Investigators from the Defense Department — which had extended $8 million in grants to Dr. Lieber — began questioning him in 2018 about secondary sources of income, prosecutors said.
Dr. Lieber told them that he was aware of China’s Thousand Talents program, but had never been invited to participate, prosecution documents say. Two days after that conversation, the documents say, Dr. Lieber asked a laboratory associate to help him identify web pages in which he was named as the head of the Chinese lab.
“I lost a lot of sleep worrying all of these things last night and want to start taking steps to correct sooner than later,” he wrote in an email to a research colleague that was cited by prosecutors. “I will be careful about what I discuss with Harvard University, and none of this will be shared with government investigators at this time.”
Last year, Harvard was required to submit a detailed report about Dr. Lieber to N.I.H., which had provided $10 million in grants for his research projects. He told university officials that he had “no formal association” with the Wuhan University of Technology, prosecutors said, and that he “is not and has never been” a participant in the Thousand Talents program.
The campaign to scrutinize scientists’ foreign funding is a relatively new one.
Late in 2018, Jeff Sessions, then the attorney general, announced that the United States was “standing up to the deliberate, systematic and calculated threats posed, in particular, by the communist regime in China.”
As a result, researchers are adjusting to a higher level of scrutiny about foreign funding than they faced in the past, said Derek Adams, a former federal prosecutor who specialized in civil fraud.

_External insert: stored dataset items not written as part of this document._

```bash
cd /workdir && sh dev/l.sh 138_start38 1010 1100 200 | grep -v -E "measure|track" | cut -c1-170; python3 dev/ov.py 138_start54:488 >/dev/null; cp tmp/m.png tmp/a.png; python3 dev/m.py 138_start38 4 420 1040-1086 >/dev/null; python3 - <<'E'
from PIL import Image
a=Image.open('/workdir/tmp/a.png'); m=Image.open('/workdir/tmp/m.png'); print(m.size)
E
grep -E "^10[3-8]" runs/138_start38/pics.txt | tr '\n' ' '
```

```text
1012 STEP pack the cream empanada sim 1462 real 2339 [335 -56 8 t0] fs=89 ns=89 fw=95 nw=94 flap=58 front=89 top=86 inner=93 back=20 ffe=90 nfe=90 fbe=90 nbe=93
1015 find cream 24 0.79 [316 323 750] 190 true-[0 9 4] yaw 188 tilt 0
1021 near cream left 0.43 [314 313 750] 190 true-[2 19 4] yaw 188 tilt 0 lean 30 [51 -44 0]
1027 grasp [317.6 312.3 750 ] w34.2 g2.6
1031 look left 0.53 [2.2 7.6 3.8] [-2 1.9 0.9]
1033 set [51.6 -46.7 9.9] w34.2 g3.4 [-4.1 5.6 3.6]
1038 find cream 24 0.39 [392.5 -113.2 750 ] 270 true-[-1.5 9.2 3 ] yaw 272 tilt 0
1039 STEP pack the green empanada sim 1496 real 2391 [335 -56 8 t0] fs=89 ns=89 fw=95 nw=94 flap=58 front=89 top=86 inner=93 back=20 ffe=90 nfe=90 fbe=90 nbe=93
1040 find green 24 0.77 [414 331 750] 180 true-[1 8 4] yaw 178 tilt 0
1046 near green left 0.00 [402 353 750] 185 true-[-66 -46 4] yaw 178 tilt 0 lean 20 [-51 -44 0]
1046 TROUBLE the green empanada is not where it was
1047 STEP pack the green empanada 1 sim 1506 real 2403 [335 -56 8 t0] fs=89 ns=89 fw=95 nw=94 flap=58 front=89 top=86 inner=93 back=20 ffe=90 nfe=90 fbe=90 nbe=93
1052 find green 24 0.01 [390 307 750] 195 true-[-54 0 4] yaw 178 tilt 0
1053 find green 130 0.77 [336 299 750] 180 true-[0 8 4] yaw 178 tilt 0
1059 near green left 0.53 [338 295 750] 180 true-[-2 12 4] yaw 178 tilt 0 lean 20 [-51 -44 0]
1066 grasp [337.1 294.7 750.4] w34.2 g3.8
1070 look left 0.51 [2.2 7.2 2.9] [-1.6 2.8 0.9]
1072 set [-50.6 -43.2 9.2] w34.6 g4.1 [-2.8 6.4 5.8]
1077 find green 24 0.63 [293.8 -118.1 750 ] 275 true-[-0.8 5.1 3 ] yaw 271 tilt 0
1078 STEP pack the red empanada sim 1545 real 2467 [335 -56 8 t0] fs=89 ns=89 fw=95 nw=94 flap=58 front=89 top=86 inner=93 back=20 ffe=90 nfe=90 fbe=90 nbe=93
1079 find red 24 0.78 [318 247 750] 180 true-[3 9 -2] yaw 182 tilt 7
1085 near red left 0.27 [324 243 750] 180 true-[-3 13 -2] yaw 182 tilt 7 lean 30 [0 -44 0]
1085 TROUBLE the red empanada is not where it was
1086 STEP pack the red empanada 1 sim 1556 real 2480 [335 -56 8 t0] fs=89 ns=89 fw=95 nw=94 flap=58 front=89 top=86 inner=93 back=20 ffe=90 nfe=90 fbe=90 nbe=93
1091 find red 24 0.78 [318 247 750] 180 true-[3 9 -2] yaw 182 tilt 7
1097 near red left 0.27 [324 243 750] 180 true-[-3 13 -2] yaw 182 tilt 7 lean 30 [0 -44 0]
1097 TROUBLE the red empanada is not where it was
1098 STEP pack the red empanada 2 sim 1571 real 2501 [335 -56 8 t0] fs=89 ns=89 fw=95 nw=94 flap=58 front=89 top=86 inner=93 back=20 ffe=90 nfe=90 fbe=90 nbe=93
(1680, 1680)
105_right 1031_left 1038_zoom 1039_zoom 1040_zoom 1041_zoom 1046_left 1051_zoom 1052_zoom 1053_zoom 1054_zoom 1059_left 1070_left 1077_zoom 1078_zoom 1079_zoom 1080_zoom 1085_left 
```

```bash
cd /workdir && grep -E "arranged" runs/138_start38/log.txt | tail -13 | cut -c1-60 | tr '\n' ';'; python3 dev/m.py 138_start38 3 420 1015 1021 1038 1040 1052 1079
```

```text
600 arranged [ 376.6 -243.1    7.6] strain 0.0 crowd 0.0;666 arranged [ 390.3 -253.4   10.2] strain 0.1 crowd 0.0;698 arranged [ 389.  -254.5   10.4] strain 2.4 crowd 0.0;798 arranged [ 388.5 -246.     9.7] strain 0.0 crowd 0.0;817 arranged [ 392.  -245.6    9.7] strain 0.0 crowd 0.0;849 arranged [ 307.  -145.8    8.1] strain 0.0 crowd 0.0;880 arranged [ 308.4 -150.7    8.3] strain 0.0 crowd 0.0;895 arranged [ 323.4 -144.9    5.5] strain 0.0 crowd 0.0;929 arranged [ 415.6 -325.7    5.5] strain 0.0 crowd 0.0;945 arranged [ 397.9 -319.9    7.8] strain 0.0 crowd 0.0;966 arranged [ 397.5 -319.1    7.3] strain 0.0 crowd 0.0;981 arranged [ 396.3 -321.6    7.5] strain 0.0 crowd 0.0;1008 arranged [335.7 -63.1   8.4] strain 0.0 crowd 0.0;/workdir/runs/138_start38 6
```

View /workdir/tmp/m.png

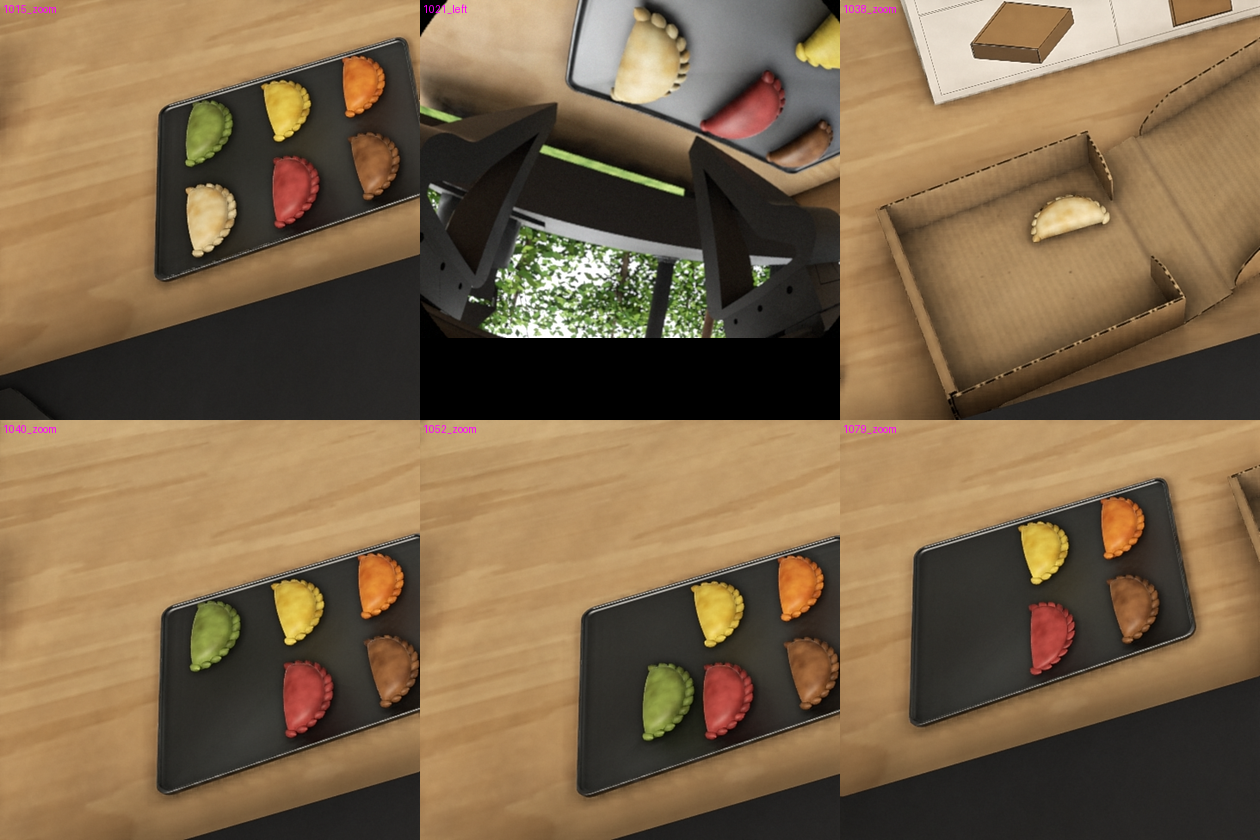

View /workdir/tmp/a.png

“The problem here, in my view, is that in 2018 there was a material change in the way the F.B.I. and the agencies were approaching this issue,” said Mr. Adams, now a partner in the law firm Feldesman Tucker Leifer Fidell.
Frank Wu, a law professor and former president of the Committee of 100, an organization of prominent Chinese-Americans, has criticized the recent prosecutions as “potentially devastating to American science, because the number of people who have some connection to China is so vast.” Until recently, he said, such collaborations were considered healthy.